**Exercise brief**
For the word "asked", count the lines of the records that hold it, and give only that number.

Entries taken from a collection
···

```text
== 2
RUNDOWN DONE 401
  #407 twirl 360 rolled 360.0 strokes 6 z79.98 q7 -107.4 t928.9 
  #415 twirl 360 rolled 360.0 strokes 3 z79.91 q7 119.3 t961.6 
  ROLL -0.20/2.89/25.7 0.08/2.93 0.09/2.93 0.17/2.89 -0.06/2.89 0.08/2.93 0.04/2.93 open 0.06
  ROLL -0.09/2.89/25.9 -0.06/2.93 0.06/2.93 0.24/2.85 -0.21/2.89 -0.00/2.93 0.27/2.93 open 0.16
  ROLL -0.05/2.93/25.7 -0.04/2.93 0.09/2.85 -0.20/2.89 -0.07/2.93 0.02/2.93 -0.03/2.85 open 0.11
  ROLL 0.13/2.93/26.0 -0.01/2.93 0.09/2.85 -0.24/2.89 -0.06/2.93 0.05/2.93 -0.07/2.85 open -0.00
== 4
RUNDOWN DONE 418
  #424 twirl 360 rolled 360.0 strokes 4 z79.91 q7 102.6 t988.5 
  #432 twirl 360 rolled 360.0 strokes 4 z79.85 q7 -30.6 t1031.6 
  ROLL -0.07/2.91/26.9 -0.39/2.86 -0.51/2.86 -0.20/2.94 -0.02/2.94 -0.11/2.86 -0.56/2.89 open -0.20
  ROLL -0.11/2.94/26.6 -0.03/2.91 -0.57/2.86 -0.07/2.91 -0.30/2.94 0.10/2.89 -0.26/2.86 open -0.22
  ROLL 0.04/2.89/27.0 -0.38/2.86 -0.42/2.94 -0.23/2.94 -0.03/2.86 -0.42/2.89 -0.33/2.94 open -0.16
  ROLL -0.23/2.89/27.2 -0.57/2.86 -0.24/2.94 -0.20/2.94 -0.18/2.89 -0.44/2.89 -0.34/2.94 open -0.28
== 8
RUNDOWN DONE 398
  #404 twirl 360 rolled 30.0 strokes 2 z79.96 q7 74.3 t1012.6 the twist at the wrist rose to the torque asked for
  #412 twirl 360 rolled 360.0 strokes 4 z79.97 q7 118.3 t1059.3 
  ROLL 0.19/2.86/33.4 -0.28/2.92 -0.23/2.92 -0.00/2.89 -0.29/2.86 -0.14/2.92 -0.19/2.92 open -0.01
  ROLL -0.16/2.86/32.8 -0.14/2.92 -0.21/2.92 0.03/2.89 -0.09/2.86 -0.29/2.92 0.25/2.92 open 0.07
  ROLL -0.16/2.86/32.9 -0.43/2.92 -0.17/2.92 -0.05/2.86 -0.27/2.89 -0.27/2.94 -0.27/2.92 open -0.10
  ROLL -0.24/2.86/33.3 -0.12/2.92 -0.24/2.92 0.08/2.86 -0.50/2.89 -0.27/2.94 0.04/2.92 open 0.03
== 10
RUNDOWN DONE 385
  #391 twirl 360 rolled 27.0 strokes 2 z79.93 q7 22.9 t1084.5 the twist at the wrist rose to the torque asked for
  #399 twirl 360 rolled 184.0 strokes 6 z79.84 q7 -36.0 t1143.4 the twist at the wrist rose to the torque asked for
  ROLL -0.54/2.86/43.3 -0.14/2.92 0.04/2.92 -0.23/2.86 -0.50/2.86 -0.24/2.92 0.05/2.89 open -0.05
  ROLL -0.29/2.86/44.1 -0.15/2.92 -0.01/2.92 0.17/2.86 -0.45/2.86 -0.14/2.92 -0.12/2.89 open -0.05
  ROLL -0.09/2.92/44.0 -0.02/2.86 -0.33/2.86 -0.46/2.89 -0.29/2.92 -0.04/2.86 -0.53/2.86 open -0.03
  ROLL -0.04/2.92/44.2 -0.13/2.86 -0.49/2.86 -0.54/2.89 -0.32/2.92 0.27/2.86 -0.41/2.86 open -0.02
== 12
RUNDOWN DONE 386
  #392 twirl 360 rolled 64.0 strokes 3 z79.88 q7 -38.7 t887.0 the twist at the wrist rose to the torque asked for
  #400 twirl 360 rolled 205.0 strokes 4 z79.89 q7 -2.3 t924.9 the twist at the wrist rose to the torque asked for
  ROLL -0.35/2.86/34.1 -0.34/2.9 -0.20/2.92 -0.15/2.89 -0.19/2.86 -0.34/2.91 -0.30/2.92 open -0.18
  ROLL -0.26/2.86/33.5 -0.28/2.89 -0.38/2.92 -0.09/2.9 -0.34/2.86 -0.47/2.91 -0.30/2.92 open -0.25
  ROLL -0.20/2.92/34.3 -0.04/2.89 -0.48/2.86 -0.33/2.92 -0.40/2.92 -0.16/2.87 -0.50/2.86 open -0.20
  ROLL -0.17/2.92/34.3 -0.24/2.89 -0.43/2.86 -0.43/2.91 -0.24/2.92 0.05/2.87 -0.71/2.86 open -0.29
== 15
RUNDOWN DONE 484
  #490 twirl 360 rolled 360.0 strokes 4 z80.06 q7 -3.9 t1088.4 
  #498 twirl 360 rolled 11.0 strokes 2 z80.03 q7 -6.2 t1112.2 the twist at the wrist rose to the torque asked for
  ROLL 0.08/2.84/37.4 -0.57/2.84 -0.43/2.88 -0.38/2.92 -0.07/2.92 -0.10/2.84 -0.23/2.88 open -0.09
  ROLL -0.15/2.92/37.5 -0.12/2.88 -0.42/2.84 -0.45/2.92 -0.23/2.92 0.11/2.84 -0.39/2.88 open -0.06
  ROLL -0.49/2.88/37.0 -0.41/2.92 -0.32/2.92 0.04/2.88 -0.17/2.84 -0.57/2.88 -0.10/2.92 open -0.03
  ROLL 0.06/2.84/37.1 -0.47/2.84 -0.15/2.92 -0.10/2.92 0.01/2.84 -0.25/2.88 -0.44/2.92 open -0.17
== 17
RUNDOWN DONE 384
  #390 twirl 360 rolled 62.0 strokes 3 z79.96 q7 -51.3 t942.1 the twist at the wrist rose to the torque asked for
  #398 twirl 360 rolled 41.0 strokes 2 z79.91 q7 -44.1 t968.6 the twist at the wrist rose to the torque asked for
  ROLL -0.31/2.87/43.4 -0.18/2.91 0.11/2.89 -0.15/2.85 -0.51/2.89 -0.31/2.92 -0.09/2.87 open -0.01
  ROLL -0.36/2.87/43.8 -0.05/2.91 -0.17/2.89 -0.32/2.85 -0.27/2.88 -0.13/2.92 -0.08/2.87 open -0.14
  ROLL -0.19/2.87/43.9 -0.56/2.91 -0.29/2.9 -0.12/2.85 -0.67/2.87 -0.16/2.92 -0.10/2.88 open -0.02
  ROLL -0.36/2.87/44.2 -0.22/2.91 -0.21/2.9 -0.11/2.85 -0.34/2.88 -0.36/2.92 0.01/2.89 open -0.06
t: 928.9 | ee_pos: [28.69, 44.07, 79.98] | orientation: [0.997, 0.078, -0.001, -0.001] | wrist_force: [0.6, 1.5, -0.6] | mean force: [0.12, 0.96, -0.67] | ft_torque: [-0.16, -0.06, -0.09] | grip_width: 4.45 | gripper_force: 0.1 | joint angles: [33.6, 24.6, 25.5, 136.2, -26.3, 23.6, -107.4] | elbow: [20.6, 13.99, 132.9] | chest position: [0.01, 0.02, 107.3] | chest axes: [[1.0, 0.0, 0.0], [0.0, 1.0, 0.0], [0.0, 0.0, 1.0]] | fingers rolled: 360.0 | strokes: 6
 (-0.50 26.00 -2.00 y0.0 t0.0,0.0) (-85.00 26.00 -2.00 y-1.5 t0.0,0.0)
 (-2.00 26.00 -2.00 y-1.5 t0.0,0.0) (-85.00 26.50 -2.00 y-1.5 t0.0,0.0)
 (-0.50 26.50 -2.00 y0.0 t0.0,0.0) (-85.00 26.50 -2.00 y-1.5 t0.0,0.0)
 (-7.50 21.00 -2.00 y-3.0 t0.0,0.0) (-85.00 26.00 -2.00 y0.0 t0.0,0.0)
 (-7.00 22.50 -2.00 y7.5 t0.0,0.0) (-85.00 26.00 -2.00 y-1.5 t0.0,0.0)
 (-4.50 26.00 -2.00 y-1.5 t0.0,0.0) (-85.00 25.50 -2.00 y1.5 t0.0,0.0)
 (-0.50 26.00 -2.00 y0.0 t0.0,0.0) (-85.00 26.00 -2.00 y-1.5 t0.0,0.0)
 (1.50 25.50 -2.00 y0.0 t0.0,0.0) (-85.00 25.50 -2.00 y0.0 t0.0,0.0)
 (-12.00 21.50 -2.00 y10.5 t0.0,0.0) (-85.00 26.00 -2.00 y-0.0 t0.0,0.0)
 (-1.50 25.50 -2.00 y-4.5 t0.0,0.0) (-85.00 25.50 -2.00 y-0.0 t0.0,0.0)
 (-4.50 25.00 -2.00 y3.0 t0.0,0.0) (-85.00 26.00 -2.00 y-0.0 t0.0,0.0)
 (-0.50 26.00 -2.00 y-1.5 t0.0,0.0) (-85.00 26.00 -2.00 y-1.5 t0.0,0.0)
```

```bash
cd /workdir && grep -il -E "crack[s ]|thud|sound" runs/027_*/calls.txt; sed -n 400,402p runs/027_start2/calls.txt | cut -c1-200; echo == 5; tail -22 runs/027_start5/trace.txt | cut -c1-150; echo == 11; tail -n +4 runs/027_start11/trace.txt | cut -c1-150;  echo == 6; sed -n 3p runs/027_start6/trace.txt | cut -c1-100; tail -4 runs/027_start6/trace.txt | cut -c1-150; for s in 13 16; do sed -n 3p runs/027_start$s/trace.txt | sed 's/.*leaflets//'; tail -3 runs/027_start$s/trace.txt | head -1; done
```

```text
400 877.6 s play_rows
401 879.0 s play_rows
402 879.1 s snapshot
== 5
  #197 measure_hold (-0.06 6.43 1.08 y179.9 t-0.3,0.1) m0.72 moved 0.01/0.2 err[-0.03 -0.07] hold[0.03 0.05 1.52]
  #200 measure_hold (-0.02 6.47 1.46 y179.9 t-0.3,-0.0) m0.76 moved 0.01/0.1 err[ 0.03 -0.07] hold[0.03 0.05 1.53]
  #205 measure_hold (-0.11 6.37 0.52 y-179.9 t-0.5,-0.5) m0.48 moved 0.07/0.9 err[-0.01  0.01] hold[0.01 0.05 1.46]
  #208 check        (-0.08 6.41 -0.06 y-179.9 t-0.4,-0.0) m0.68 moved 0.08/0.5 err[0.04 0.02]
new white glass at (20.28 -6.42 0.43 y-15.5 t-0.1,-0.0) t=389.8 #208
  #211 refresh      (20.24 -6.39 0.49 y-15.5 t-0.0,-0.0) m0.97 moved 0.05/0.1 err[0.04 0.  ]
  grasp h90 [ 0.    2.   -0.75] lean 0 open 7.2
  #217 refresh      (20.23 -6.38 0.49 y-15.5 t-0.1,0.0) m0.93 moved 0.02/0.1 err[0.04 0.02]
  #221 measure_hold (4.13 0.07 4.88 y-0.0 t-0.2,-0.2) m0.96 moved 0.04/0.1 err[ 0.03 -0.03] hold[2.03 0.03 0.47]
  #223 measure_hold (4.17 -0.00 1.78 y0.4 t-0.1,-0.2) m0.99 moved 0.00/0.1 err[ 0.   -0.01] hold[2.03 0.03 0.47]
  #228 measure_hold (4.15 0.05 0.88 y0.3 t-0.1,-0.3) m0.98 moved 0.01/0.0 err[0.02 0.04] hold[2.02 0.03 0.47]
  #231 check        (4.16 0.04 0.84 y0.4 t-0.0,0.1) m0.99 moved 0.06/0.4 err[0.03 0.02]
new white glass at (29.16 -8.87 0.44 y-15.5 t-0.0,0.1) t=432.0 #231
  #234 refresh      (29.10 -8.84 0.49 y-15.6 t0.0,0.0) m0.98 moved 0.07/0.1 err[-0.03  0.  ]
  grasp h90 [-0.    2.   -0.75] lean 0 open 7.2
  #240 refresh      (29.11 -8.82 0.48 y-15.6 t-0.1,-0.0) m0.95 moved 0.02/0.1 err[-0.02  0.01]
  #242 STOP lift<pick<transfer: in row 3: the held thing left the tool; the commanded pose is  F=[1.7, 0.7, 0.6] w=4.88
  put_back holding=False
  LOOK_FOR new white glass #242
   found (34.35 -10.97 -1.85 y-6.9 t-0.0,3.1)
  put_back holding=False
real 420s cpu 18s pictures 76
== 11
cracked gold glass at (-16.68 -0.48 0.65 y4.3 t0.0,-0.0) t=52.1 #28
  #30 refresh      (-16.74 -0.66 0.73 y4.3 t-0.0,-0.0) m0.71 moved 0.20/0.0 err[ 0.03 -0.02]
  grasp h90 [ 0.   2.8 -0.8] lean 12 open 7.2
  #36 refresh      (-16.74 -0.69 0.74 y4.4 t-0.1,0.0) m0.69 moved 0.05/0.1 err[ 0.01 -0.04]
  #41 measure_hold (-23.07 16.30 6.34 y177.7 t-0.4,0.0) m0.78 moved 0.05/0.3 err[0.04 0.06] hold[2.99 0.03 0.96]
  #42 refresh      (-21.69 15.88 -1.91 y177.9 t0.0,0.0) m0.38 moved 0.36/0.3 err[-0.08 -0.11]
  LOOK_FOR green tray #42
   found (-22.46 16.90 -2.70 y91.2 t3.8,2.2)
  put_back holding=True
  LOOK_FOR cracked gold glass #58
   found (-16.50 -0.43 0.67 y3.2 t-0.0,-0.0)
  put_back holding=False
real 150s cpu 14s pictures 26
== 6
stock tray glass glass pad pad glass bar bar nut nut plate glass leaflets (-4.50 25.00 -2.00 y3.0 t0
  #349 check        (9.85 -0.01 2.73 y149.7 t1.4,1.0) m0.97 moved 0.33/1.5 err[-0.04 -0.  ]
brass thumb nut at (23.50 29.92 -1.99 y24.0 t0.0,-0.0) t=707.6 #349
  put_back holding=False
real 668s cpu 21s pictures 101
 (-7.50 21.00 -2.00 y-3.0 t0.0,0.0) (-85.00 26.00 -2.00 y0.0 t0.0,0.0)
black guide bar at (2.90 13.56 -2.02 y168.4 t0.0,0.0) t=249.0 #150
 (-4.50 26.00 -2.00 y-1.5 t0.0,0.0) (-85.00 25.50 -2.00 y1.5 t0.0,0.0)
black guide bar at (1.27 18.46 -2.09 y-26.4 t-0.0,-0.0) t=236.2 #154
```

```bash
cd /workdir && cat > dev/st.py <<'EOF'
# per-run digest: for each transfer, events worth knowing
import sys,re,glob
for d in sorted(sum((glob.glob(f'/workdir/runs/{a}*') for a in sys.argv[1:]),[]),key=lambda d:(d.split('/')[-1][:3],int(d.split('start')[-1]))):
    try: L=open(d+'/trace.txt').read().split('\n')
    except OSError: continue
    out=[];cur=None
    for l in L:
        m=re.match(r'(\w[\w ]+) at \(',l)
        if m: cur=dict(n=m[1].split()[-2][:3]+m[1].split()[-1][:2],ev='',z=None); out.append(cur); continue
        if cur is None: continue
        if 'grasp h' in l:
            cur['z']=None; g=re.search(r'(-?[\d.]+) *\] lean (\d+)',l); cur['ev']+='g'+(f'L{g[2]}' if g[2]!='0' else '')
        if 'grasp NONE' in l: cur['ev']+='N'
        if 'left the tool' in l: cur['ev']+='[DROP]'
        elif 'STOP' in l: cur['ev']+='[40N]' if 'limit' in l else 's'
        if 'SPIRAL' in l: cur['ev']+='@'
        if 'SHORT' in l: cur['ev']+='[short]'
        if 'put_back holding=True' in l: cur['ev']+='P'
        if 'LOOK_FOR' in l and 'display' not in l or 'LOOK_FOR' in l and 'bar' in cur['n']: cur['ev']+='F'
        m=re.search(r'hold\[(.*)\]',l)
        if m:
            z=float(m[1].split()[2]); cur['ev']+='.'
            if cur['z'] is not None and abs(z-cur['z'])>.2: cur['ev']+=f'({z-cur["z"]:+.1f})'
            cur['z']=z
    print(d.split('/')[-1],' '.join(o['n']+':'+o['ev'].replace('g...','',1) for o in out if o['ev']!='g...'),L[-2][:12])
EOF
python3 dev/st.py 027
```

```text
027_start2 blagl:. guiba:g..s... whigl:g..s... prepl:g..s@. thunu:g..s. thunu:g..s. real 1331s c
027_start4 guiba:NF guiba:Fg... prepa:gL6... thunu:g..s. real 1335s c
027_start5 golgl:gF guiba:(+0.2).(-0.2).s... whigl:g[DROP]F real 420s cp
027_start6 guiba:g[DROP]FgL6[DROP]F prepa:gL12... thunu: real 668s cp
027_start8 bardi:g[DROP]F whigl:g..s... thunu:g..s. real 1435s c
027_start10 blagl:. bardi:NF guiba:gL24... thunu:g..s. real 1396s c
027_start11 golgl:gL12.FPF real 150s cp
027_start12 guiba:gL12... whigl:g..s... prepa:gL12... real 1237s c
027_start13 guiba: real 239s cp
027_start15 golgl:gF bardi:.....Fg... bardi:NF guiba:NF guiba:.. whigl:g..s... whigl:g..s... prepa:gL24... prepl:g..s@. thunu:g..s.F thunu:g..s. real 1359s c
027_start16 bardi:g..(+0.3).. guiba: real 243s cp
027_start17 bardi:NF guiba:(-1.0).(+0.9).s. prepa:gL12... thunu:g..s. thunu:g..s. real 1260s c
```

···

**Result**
8